I have become accustomed to the journey between the mainland and Block Island. And it’s a real journey - you don’t just pick up and go. You check the weather and the ferry schedules and those are limited in winter. You make a boat reservation if you are bringing a car or you go down and load a pallet with your belongings if you are walking on.
In any case, there are stages. You drive and wait, you get a ticket, you load up, go on the boat and then ride, unload, reload and then drive again and unload again. It takes the whole day and usually requires an overnight stay. So you bunch everything together… visits and work and groceries and sometimes a Christmas tree or some cord wood or a piece of furniture so you don't just travel, you deploy. And then you can always do something stupid, like let’s say, realize the moment the boat leaves the dock that you have forgotten your keys and you have to take a cab with everything and your two dogs and find a hotel for the night so that keys can be sent over in the morning.
Because the island is out in open ocean, if the wind is high enough the boats do not run, and in winter that happens about once a week, usually for one day, but sometimes for two or on rare occasions, for more. So it is not in your control. I actually like that… being back in a relationship with nature that is more like what people have lived in forever… but ask me how I like it if I am teaching on the mainland and have to leave four days early to be sure I get there. Also ask me how I liked it the day the boat almost cancelled and the weather was bad but I really wanted to get home and I decided to go anyway. Old seafaring salt that I am, I stayed in the car to keep the dogs from being afraid. We had 6-8 foot seas but the bow reaches up and out beyond the waves, and that is where I was so it was more than that. I can't even say. We were rising and falling 10 feet? 12 feet? It was too late to get out, as I could not have navigated the deck in those conditions. So I was stuck, with nothing to do but pray for death as the bow lurched up, held and swung for a moment, and then fell and slammed into the water, hitting hard. Cars bounced on their tires, straining against their emergency brakes. Spray and green water came over the bow. The steel hull boomed like a drum.
You can imagine under those conditions what coming to a safe harbor feels like. The boat turns and in bad weather that turn is something. There is the last high swell and you ride it down and sometimes it feels like you’ve got to hit bottom and then you pass the breakwater. The sea calms. The boat stops slamming.

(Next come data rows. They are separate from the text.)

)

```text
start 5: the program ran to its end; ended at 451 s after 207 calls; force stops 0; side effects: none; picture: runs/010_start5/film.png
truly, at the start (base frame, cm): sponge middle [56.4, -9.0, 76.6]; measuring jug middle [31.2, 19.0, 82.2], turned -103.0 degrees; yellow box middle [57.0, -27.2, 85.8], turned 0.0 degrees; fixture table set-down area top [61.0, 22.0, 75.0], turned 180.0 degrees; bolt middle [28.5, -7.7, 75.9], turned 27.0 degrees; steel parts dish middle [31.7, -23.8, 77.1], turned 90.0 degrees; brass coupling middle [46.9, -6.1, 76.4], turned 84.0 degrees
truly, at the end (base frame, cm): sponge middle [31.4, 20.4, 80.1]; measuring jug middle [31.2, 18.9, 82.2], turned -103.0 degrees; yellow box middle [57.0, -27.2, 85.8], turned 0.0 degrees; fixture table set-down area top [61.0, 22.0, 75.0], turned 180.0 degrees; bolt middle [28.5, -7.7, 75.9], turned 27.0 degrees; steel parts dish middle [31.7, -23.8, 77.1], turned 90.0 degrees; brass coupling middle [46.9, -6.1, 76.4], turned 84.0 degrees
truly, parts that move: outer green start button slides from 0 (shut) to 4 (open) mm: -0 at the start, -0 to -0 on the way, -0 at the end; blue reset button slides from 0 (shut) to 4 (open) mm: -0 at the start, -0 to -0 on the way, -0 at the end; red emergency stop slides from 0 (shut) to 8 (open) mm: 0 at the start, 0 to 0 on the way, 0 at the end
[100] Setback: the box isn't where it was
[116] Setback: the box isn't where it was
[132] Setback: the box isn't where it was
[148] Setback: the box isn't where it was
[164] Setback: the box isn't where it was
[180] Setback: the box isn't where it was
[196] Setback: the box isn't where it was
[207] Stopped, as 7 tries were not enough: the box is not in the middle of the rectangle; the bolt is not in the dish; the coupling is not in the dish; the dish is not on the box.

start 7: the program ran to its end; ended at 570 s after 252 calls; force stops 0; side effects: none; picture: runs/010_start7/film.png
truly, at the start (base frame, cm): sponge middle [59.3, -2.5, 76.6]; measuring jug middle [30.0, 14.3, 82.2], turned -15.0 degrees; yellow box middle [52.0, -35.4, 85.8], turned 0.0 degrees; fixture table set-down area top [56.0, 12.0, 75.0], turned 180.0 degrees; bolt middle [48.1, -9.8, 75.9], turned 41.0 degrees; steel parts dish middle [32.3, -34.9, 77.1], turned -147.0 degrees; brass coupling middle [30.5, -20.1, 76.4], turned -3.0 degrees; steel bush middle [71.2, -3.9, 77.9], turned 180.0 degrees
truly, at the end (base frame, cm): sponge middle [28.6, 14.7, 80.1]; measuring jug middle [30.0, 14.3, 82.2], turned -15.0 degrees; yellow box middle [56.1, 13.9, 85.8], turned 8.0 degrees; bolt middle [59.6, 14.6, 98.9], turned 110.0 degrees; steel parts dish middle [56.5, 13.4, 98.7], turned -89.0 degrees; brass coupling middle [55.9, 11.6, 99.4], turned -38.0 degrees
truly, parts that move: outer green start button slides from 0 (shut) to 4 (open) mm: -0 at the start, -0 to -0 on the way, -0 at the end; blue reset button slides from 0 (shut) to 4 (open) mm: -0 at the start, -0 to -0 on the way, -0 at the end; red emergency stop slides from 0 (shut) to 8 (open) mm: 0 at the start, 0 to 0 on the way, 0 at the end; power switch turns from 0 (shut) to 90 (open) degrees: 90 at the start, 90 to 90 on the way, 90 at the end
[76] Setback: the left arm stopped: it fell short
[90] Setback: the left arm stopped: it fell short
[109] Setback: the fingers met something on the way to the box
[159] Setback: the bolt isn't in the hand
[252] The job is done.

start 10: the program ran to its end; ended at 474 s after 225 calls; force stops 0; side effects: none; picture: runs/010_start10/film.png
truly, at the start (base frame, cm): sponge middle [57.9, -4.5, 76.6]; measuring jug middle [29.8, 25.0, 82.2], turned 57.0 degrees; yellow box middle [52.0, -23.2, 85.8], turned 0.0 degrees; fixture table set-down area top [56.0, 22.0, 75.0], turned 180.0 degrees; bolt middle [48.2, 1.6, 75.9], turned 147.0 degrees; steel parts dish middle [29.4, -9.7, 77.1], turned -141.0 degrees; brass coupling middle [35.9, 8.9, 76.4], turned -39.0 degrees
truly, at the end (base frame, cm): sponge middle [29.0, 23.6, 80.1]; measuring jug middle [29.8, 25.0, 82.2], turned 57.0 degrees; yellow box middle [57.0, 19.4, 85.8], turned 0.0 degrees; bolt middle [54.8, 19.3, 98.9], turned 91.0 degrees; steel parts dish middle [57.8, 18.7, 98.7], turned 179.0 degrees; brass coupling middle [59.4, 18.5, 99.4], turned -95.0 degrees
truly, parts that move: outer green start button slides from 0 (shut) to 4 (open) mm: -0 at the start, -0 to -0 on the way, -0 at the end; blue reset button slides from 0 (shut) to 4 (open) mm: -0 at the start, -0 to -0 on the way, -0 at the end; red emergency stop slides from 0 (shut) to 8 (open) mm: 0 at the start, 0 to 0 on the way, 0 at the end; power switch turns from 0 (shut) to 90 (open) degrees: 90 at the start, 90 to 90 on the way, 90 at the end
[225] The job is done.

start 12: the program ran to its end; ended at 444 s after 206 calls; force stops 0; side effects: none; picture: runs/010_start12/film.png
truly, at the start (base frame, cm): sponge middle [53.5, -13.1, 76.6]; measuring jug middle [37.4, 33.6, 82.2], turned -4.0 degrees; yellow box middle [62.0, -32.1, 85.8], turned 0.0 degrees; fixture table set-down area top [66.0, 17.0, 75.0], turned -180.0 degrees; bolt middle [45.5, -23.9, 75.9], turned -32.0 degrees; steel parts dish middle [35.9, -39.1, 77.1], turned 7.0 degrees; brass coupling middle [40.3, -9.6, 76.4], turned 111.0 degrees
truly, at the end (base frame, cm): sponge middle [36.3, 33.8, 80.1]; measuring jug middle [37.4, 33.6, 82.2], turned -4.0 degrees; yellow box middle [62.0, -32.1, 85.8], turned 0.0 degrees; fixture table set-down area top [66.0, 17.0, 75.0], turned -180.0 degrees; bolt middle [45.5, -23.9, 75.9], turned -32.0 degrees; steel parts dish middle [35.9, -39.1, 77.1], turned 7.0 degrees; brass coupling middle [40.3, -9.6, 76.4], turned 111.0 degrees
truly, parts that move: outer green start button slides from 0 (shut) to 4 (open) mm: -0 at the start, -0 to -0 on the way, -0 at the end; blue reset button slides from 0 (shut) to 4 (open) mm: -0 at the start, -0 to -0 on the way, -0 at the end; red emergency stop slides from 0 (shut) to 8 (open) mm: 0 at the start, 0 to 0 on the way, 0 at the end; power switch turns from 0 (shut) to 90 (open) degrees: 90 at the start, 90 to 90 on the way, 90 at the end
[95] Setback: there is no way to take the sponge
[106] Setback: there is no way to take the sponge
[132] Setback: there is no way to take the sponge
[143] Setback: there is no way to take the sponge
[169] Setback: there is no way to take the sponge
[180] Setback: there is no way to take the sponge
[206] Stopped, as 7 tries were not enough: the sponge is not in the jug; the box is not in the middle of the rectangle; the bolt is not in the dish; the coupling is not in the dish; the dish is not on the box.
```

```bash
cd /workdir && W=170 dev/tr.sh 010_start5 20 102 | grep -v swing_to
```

When I came home last week the weather was snotty. There were waves but nothing like that other time. I unloaded the car, put the groceries away, cooked, and settled in. My life is different here than it has ever been anywhere else. I go out and take pictures with many open spaces, trails and fields and beaches open to everyone. I feel safe out walking (after accounting for hunters) day or night, wherever I go.
It’s strange how I forget when I go away. It’s like the mainland is different from here, and it’s changed in the fourteen years I’ve been on the island. So I really do feel like I’m in another country. So many cars, so many people. (Sometimes I wave by mistake at the people in the other cars, like we do on the island.) Stores are open all the time and filled with everything. There is amazing fresh produce, amazing choices. I go into a mall and it sparkles and my mouth hangs open. I have to switch channels and the island and my life here disappears. And then I have to switch channels to come back so it has taken a few days but my life has reassembled and it feels very good.
Home is a place of course, but there is also a way to come home to yourself, to define and protect your life like the ocean defines the boundaries of this island, and maybe deciding you can do that and then learning how is a most important journey. And guess what? I’m leaving again on Monday. Bill is arriving after four weeks working in Southeast Asia and we’re going to see our children. So I’ll be changing channels again, but I’ll be taking my cameras with me. I’m hoping to go with my family to take some pictures of fine old trees and Bill will be with me and we’ll all be together and that will be home also.